Sin embargo, algo me dibujó una sonrisa, la misma sonrisa que sólo era capaz de sacarme Pili cuando indiferente me miraba con esos malditos ojos llenos del agua azul del mar hermoso de mi imaginación (bueh, en realidad eran de un café sin gracia... pero para mi eran como dos luceros que alumbraban los basureros de mi estampa). Esta vez, era una canción que inconcientemente tararié sin darme cuenta que nunca en la vida había escuchado. Me levanté del lugar y me aproximé a la casa de enfrente donde vivía Anselmo "El mancha", un señor que por las noches se subía a tomar cerveza directamente del pico de una botella de 1.7 lts y fumaba algo que debió ser un tabaco muy delicioso por que no dejaba salir el humo y se fumaba hasta quemarse la punta de sus dedos. Como nosotros, Gio y yo, nos bricábamos la barda de un terreno abandonado para fumar Tigres, sólo que nosotros no lo disfrutabamos tanto, pues nos provocaba una tos que ni Dios Padre. Pero al Mancha, no, él era muy feliz con sus cigarros raros y su cerveza y todas esas mujeres que venían a hacer el aseo cada noche mientras él le ponía la misma canción a cada una, cada noche: Money for nothing de los Dire Straits, que a mi también me facinaba. Yo nunca había escuchado esa canción, era 1993 y ahí estaba yo asomándome por la ventana de un loco que vivía entre la mar de libros y humo de tabaco y sin más patria que un refrigerador atiborrado de cerveza, una mesa de billar y tres tristes gatos...

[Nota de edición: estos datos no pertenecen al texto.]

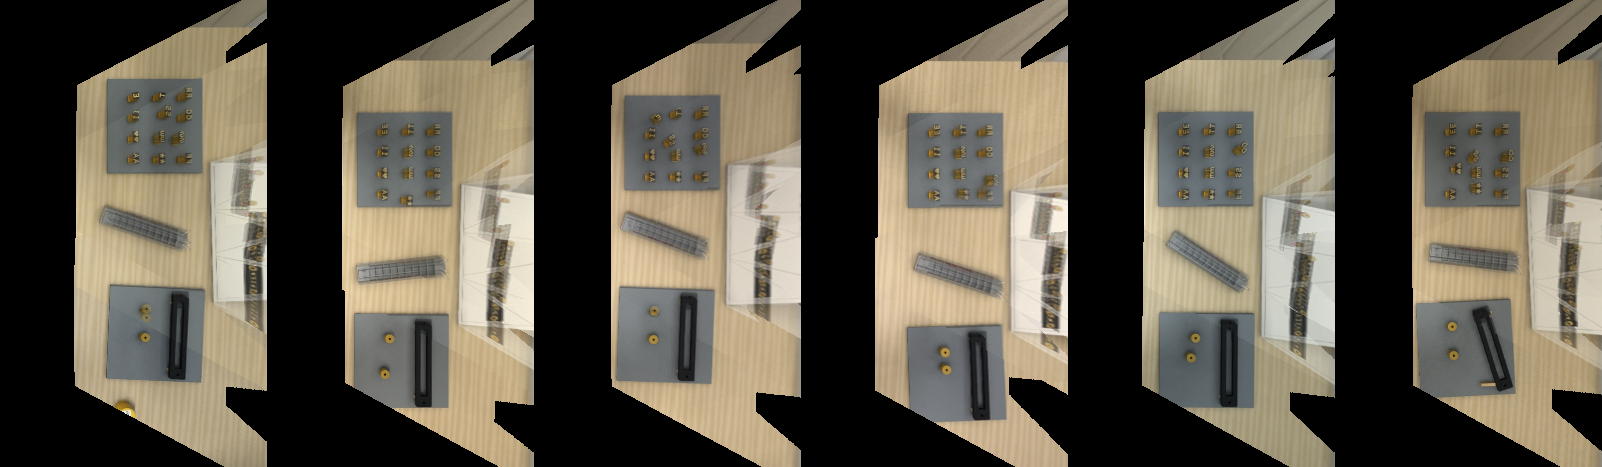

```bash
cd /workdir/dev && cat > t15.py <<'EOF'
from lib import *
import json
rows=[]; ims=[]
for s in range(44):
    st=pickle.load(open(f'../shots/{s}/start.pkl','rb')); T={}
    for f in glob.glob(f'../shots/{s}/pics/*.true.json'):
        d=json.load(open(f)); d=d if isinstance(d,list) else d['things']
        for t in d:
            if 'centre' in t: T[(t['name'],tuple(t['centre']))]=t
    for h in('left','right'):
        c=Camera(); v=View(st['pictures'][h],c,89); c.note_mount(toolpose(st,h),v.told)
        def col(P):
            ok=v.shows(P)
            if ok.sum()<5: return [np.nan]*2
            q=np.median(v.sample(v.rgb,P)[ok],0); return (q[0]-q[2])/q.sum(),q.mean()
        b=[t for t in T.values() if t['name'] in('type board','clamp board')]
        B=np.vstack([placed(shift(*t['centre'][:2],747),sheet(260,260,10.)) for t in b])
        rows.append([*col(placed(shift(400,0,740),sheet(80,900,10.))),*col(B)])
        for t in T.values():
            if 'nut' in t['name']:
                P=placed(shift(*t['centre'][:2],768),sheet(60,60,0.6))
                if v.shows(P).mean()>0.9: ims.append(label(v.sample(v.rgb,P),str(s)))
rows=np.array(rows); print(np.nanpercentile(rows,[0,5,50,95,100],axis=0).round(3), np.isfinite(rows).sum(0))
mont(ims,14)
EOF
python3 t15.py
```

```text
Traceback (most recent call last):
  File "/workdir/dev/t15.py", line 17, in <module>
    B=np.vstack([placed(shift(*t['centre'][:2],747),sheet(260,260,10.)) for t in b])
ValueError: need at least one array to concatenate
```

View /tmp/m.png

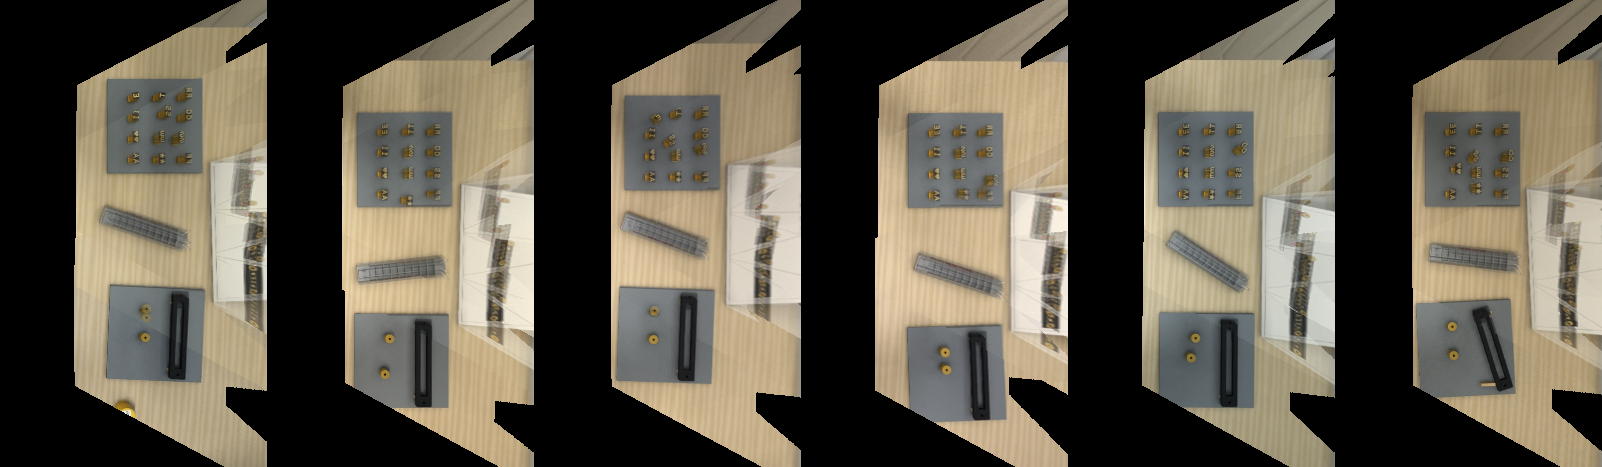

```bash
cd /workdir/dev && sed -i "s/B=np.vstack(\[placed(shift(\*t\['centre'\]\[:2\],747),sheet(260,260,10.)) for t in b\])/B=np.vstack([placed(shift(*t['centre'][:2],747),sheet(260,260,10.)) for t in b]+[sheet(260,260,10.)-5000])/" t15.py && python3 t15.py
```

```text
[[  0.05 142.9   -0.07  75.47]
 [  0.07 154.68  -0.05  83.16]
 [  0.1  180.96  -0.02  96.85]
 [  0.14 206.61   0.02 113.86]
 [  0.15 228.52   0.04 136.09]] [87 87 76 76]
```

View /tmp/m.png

-¿Qué quieres aquí tarado?
-Este... tengo curiosidad, de la música que escuchas...
-Claro, te molesta. Pues largo a escuchar a tus hombres G.
-No, no... más bien me gusta ¿Quién canta?
-Se llama Joaquín Sabina y la canción "Oiga Doctor" ¿En serio te gusta?
-Sí, nunca lo había escuchado.
Me miró por unos segundo, se fue al toca cintas y me dio el cassette de Hotel Dulce Hotel. No dije ni un "thank you", me voltee y seguí directo hasta mi casa, sin ver el camino, sólo caminando con mis ojos en la cinta que llevaba en mis manos.
Esa señores, fue mi primera vez, y aunque esto que les cuento es una historia cierta, ustedes si quieren me la creen o no. Pero como dije en un principio, es una historia real y le sucedió al amigo de un amigo. Salú!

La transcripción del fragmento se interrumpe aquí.